SEC names AmeriCorps IG as SEC inspector general

SEC gets permanent IG, almost a year after the resignation of previous IG Carl Hoecker

The SEC has appointed AmeriCorps inspector general Deborah J. Jeffrey to take over the SEC’s Office of the Inspector General (OIG), filling a position that’s been held by acting staff for almost a year.

She will become responsible for overseeing an agency facing opposition from the industries it regulates, the legislators to which it answers, commissioners who doubt the wisdom of its agenda, and staff who reportedly lack confidence in their own ability to keep up.

Jeffrey has b

een inspector general for nine years at AmeriCorps (formerly the Corporation for National and Community Service), an independent U.S. government agency founded as a domestic version of the Peace Corps, which spends slightly more than $1bn per year on grants and stipends for programs involving more than five million volunteers nationwide.

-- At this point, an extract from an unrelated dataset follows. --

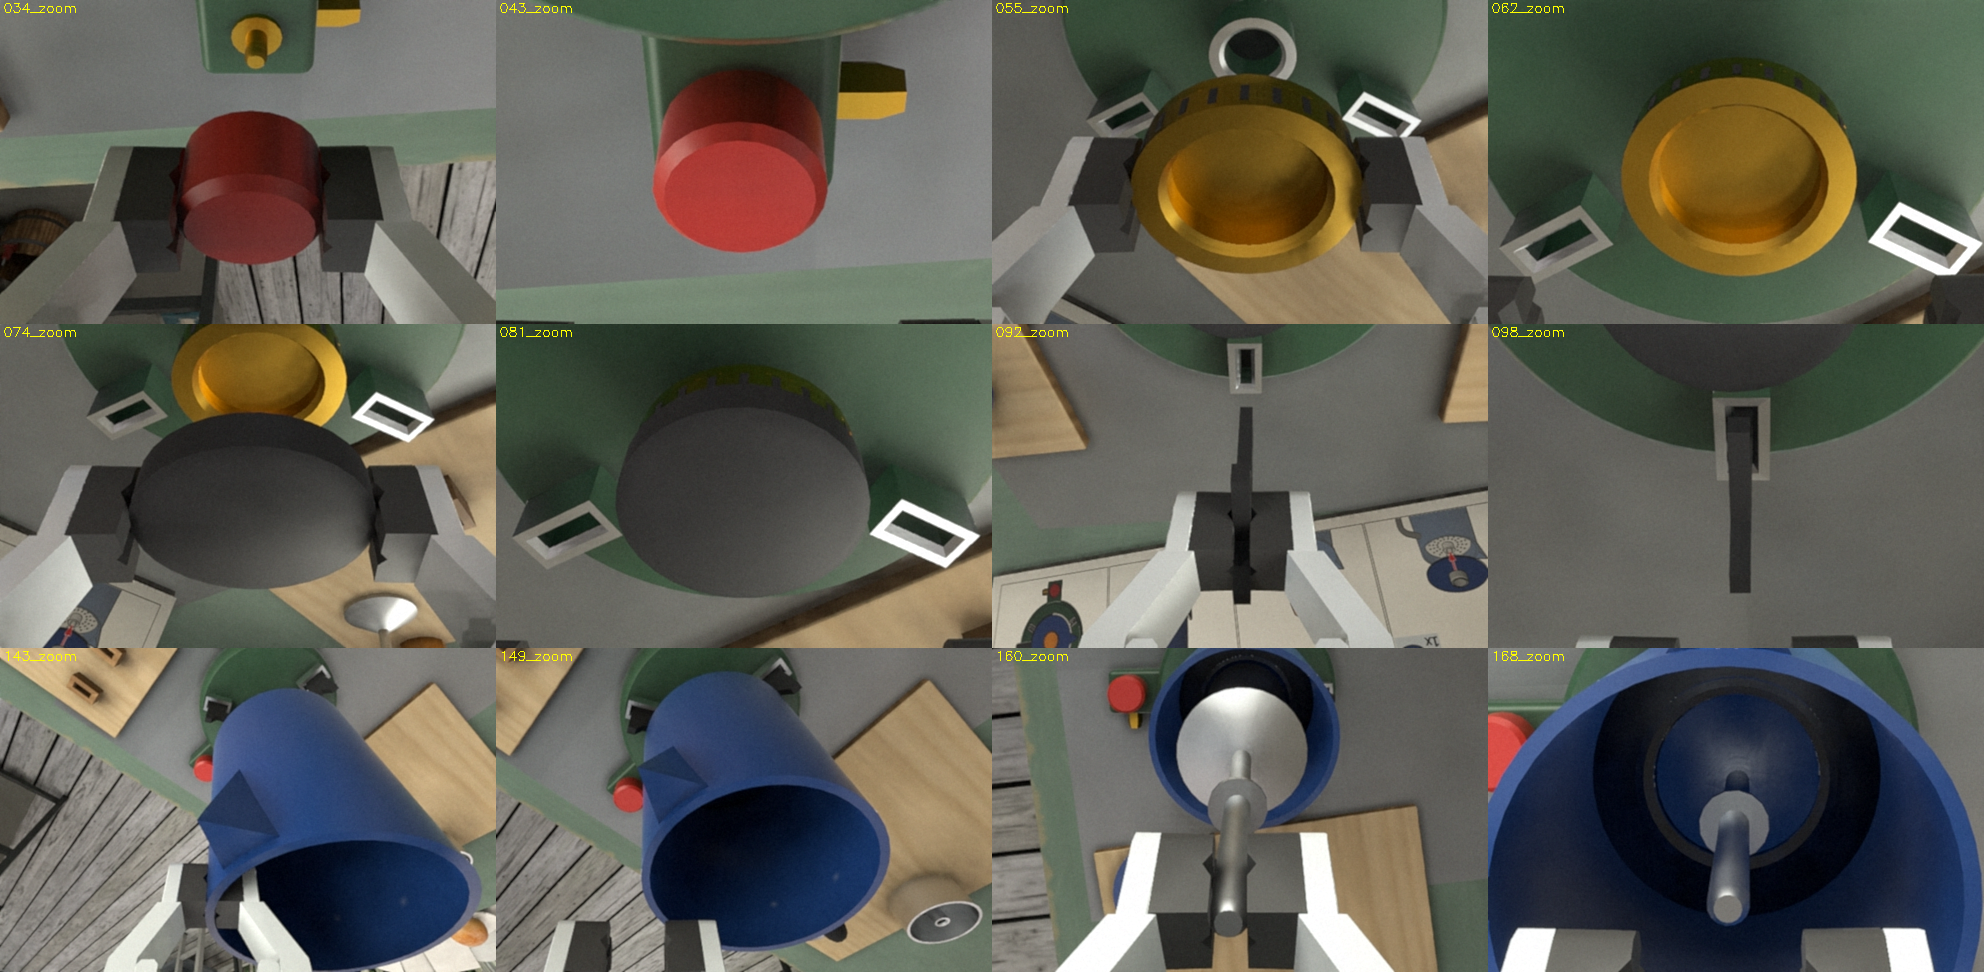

As inspector general at AmeriCorps, Jeffrey monitored the approval and distribution of national grants and created an anti-fraud enforcement program and promoted efforts to improve financial management and accountability.

Before joining AmeriCorps in 2012 Jeffrey spent 25 in private practice, working mainly on white-collar criminal issues and civil enforcement — including cases involved in the Enron scandal — advised lawyers and law firms on ethics, risk management and the development of internal controls and SEC regulations, especially Sarbanes-Oxley.

As a partner at Zuckerman Spaeder, LLP she served as in-house counsel on ethics and loss prevention. She was appointed by the District of Columbia

Deborah J. Jeffrey, SEC IG

Court of Appeals to enforce rules of professional conduct for attorneys, and wrote more than 30 appellate opinions in disciplinary prosecutions during her time as vice-chair of the D.C. Board on Professional Responsibility, according to her AmeriCorps biography.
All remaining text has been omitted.